移動する浮島のクモザル島が、設定として秀逸だし、ロング・アローの性格も、キャラクターとして成功している(^o^)

本作を読んで、もっともっとつづきを読みたくなったが、先は長いなあ。


評価:☆☆☆☆




■「ドリトル先生の郵便局」ヒュー・ロフティング(井伏鱒二訳)岩波少年 1952年刊
シリーズ第3巻


《寒い冬のイギリスを脱出,ドリトル先生は動物たちと再びアフリカに出かけてファンティポ王国の郵政大臣になります.ツバメたちを使った小鳥郵便局は,世界でいちばん早い郵便として大成功.そして動物の通信教育も始まりますが,ある日,太古のカメから手紙が届くと,先生はさっそくカメに会いに秘密の湖に出かけてゆきます.》BOOKデータベース

読みはじめるまえは、郵便局がどうかしたの!?
そうかんがえていたけど、読みだしたらずぶずぶにはまった。いやはや、おもしろいのなんの(*^。^*)

本編は全体で四部構成となっているが、とくに第三部に入って、ヒュー・ロフティングの魅力が全開となる。
先生は動物雑誌というものを刊行することになる。
1.先生のお話
2.ガブガブのお話(ブタ)
3.ダブダブのお話(アヒル)
4.白ネズミのお話(ネズミ)
5.ジップのお話(イヌ)
6.トートーのお話(フクロ。フクロウではなくフクロと表記される)
7.オシツオサレツの話(両頭動物)

これらのお話が、とても興味をそそるエピソードとしてゆったり語られてゆく。
ドリトル先生が、ある島の郵便局の局長となる、その設定がまずユニーク♪
最後はドロンコという巨大なカメを生息地だった沼に送り届ける。このカメはノアの箱舟の生き残りだというのだから、文明批評として読んでもおもしろい。
岩波少年文庫版で363ページ、ストーリーとしての推進力がめざましく、一気にラストへとはこばれてゆく。シリーズ一、二を争う秀作だと、わたしにはおもえた。


評価:☆☆☆☆☆




■「ドリトル先生のサーカス」ヒュー・ロフティング(井伏鱒二訳)岩波少年 1952年刊
シリーズ第4巻

ご都合主義のストーリー展開だし、ありえないことの連続だけど、読んでいるとヒュー・ロフティングの語り口にのせられてしまう。それはわたしにとっては“至福の時間”なのでありまする。

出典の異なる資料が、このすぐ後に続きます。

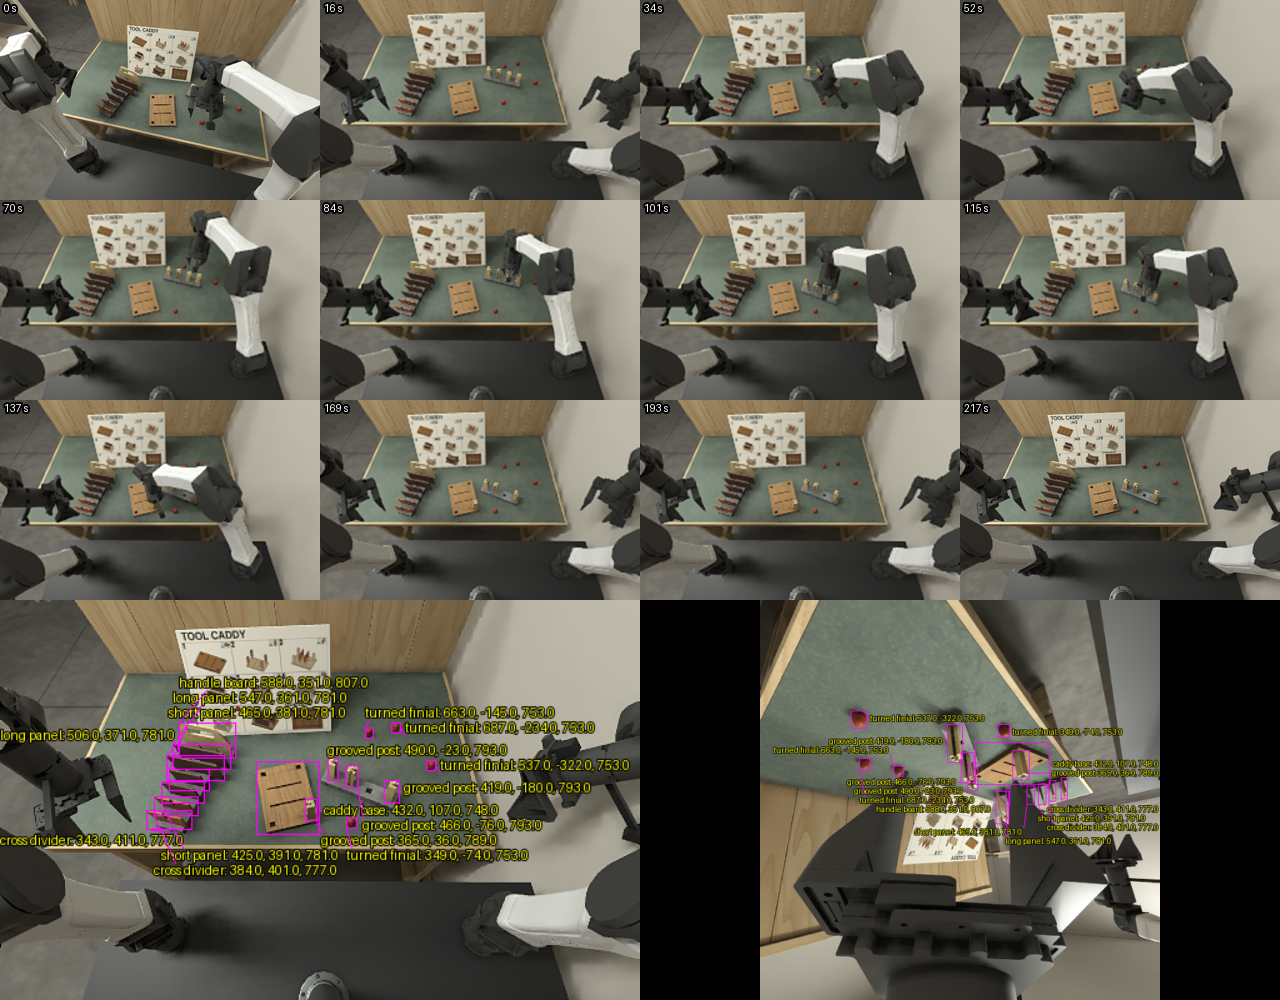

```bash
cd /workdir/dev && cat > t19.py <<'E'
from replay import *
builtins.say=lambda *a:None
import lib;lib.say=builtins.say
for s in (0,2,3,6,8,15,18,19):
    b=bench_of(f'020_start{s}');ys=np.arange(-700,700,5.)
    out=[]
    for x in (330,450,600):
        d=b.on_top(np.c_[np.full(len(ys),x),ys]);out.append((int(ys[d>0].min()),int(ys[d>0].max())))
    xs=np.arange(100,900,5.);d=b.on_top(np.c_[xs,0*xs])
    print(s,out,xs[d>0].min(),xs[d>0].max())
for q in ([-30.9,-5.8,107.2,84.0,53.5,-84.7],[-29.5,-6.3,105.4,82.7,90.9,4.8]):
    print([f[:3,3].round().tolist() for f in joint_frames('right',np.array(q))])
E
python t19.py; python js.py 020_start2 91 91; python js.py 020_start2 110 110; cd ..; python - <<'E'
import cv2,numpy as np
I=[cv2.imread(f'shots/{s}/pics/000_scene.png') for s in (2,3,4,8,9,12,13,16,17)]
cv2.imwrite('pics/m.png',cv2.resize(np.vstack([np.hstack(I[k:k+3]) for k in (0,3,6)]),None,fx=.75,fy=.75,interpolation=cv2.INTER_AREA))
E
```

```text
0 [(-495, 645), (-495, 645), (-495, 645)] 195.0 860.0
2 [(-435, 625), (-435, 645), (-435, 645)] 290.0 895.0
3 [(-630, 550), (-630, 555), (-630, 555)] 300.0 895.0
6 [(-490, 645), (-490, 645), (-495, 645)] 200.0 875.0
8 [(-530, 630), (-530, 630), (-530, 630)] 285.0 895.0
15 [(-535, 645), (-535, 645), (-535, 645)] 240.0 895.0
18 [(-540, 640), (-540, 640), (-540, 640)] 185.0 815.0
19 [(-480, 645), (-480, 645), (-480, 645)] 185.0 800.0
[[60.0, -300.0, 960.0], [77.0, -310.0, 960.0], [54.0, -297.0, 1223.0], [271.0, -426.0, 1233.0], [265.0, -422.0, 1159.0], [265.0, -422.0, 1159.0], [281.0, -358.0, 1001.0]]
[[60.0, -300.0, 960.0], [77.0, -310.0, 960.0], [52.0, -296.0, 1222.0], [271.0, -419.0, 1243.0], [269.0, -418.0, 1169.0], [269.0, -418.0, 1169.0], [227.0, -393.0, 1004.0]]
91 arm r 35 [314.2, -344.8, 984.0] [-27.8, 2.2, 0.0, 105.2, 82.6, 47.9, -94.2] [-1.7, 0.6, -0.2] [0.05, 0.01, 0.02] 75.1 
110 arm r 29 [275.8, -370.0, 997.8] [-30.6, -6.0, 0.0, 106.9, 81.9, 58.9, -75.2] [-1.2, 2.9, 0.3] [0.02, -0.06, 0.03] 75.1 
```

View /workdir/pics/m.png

《航海から帰ってまた一文なしになったドリトル先生と動物たち.ついにみんなでサーカス団に入ることにしますが,サーカスの動物たちのひどい暮しに大憤慨.あわれなオットセイ脱出のために,先生の大冒険がはじまります.やがてだんまり芝居で大成功した先生は,悪い団長に代わってサーカスを率いることになりますが….》BOOKデータベースより

アラスカ生まれのオットセイ、ソフィーの脱出劇が圧巻!
はらはらどきどきを十分満喫できること、請け合いである。
そしてまた、作者ロフティング自身が描いた、素人くさい挿絵がじつにすばらしい^ωヽ*
これらの挿絵をしみじみと眺めていると、作者がいかに愛着をもって、これらの物語を書きつづっていたかが、如実に理解できる。








物語の向こうから、出演者(キャラクター)が立ち上がってくる。動物と自由自在に話ができることで、ドリトル先生はサーカスの花形(^^♪ いかさま師の団長が売上金を持ち逃げすると、とうとう先生が団長を引き受ける。その間の細々としたいきさつに説得力がある。
児童文学も、なかなかこんなふうには書けないものだろう。
金銭に恬淡としているところも、経済力を持つということが正義とかんがえられていたイギリス、アメリカの社会を睨んでのこと。
わたしは深いため息を何度となくつかざるを得なかった。

作者ロフティングの才能はキラキラしたものではなく、底光りしている。こういう作品を子どもたちだけのものにしておくのはもったいない・・・とおもう。
宮崎駿さんのアニメだって、大人が観ても十分おもしろいのと同じ。

動物たちとドリトル先生をめぐる空想力、想像力の宴は、本編でその絶頂をむかえているのかもね。
岩波少年文庫で全13巻、先は長いが、現在は第5巻の「動物園」を、惜しみ惜しみ読んでいる。